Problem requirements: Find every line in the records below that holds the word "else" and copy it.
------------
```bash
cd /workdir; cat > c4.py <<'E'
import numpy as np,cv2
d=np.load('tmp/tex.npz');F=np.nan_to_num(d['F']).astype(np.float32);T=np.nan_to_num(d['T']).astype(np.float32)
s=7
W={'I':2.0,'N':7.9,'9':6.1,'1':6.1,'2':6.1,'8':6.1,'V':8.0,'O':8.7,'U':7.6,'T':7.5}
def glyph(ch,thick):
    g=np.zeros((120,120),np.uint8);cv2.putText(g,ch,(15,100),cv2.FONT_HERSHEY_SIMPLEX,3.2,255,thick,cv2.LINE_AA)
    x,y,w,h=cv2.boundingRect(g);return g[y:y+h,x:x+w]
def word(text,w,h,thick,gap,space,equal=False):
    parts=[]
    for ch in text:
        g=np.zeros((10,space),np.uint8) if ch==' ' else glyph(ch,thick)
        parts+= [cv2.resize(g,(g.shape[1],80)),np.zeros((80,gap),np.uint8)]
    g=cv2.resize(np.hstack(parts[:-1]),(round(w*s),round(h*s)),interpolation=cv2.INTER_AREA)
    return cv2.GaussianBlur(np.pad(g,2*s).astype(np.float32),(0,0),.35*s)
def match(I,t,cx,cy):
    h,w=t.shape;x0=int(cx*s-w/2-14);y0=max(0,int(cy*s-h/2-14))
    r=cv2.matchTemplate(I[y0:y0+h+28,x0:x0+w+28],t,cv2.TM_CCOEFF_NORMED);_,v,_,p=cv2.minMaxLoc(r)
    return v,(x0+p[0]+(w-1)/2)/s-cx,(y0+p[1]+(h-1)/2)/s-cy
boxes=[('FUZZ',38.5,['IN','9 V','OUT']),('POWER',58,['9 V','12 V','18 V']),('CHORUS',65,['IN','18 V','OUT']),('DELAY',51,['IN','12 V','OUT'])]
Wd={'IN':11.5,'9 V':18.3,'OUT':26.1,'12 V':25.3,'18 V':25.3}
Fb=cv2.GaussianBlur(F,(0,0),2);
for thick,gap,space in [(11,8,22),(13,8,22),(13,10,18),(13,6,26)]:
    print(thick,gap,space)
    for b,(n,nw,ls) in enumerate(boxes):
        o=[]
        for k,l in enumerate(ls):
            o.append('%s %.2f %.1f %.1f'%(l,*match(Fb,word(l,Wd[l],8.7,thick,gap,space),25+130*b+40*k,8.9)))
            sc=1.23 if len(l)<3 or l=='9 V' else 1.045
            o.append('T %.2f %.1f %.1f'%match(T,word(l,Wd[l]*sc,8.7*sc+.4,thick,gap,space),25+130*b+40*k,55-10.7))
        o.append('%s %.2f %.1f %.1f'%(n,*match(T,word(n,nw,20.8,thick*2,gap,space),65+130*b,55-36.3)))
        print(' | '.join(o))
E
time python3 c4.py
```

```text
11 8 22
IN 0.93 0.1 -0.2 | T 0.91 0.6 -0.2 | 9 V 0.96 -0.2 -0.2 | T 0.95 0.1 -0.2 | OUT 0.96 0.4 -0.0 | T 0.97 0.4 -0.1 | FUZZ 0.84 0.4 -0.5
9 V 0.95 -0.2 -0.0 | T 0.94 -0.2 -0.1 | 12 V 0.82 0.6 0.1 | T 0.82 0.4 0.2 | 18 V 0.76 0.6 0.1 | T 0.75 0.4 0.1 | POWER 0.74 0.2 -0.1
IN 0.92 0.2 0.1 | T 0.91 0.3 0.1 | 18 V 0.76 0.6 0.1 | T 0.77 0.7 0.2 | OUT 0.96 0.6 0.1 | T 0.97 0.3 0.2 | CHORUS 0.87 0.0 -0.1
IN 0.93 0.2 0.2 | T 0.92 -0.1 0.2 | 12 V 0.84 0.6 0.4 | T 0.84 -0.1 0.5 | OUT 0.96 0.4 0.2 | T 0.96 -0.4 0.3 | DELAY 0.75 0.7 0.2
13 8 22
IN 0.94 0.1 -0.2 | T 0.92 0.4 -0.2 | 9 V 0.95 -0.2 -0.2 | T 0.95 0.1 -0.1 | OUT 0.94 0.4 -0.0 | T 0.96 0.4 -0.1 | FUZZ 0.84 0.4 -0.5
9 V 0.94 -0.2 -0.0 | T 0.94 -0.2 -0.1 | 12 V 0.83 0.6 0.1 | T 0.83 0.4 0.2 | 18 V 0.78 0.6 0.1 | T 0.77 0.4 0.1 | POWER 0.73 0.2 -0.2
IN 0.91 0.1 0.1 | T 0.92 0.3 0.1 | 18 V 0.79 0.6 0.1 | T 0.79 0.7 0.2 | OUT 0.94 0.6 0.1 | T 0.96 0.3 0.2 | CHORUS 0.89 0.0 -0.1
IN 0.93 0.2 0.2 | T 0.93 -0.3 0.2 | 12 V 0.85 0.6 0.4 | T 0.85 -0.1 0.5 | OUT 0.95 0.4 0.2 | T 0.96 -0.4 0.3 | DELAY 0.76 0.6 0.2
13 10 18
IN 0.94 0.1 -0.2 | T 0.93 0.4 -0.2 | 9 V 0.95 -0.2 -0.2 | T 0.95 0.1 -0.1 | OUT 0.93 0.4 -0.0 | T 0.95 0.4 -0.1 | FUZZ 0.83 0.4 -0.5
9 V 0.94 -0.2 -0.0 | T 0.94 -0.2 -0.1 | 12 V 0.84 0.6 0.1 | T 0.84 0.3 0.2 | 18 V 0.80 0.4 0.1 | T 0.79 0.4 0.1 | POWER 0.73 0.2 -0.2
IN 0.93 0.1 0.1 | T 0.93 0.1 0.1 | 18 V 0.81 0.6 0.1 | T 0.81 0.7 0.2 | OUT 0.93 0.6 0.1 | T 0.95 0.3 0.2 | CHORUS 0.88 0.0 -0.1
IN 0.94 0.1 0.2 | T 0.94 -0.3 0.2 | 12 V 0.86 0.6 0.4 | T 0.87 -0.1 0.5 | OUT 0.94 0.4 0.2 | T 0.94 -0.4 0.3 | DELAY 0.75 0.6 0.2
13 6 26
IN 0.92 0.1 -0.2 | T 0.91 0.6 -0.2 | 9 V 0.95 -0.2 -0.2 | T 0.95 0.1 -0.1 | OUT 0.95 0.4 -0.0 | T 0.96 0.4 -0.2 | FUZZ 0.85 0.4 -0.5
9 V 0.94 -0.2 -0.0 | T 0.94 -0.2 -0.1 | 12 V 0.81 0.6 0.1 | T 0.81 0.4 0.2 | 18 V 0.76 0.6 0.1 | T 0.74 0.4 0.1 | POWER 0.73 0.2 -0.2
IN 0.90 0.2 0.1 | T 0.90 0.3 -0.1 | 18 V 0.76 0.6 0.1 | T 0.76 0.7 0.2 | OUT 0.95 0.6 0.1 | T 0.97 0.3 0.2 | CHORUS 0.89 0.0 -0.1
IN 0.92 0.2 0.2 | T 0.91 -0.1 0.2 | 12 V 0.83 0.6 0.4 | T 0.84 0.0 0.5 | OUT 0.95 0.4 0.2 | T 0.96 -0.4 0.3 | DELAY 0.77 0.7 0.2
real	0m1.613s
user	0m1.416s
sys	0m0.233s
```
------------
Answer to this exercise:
        g=np.zeros((10,space),np.uint8) if ch==' ' else glyph(ch,thick)
            sc=1.23 if len(l)<3 or l=='9 V' else 1.045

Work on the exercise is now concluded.